USD/JPY forex technical analysis round-up: Oct. 13

Tecnical analysis trading - Japan's flagNEW YORK (Forex News Now) – As of around 7:15 A.M. GMT on Wednesday, the dollar was hovering close to a 15-year low against the yen during early European currency market trading.

This is what the analysts say about the heavily traded currency pair in the near-term:

Forexcyle holds that USD/JPY is staying within a falling price channel and remains in downtrend from 85.92, with the rise from 81.55 more likely a consolidation of the downtrend.

According to the site’s intraday analysis, “As long as the channel resistance holds, another fall to 81.00 is still possible.”

FXstreet, meanwhile, notes that the currency pair’s bearish momentum remains intact. Hourly indicators support the bearish bias, with the USD/JPY barely holding above 81.70 static support zone, the realtime forex news site says.

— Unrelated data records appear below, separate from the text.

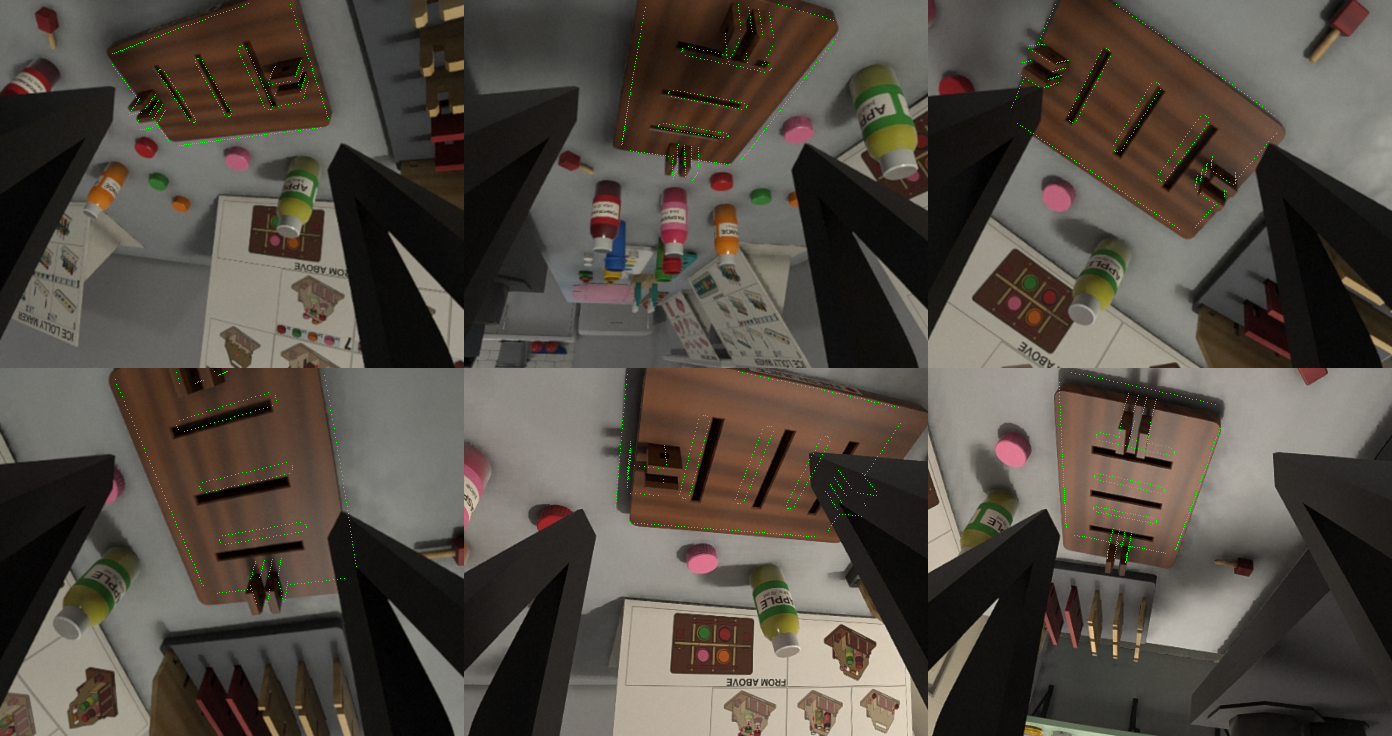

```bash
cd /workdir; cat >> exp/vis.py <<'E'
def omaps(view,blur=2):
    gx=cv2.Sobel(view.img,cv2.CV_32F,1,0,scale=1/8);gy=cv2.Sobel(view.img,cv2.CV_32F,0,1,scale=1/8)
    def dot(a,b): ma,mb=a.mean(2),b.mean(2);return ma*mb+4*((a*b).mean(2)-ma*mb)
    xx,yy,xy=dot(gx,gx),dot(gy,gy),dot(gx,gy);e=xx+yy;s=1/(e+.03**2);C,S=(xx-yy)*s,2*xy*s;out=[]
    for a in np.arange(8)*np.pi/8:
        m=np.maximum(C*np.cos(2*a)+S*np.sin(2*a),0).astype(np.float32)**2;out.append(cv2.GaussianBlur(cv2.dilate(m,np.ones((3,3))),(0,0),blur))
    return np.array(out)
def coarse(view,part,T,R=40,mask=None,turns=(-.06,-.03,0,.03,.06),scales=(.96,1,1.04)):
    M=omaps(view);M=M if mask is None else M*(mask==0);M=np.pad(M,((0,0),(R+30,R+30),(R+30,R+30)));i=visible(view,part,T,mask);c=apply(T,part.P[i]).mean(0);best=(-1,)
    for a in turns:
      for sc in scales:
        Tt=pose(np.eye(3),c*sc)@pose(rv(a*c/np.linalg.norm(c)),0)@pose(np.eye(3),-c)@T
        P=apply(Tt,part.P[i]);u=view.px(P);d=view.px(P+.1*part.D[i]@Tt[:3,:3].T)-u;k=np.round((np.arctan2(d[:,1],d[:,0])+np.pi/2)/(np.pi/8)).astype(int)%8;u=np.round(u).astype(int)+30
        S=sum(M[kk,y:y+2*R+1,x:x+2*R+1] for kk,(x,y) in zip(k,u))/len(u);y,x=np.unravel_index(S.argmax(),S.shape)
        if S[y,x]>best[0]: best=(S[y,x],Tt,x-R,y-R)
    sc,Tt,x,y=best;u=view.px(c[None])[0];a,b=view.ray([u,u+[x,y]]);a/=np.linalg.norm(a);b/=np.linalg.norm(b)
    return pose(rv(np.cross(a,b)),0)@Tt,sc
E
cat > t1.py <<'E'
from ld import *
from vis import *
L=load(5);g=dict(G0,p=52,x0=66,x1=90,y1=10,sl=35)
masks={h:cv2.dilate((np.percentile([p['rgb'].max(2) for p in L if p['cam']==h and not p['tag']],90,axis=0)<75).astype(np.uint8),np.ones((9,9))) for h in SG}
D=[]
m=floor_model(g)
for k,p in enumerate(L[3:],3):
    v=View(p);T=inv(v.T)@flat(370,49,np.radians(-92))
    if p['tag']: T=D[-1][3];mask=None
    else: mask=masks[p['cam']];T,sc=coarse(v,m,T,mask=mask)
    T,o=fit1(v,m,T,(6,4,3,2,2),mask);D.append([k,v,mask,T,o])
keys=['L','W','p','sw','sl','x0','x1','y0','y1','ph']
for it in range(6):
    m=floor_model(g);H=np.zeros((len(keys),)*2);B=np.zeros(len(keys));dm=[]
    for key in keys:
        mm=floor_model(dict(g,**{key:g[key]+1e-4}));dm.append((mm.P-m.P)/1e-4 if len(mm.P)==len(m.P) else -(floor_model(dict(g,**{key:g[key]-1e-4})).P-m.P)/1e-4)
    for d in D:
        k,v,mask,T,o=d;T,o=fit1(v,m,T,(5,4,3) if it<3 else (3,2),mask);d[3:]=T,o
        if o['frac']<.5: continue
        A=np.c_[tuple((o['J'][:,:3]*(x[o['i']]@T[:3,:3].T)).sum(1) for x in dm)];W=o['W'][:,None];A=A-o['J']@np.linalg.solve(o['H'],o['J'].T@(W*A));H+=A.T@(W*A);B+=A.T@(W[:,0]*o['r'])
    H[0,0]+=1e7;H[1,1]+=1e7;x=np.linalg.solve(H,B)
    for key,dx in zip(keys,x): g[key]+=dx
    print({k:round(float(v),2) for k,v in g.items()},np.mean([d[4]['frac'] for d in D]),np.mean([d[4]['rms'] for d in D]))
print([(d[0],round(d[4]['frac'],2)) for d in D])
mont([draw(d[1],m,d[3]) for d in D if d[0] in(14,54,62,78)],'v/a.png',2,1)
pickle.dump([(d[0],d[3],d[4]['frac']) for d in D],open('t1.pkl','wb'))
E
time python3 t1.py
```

The site adds that, “The upside remains limited by 82.20 price zone, so only strong gains above that level, could ease partially the downside pressure in the cross.”

In a report aimed at technical analysis trading, meanwhile, Actionforex points out that USD/JPY is still staying in tight range above the temporary low of 81.54 as consolidations continue.

However, the site goes on to say that, “Stronger recovery cannot be ruled out but after all, break of 83.15 resistance is needed to be the first signal of bottoming.”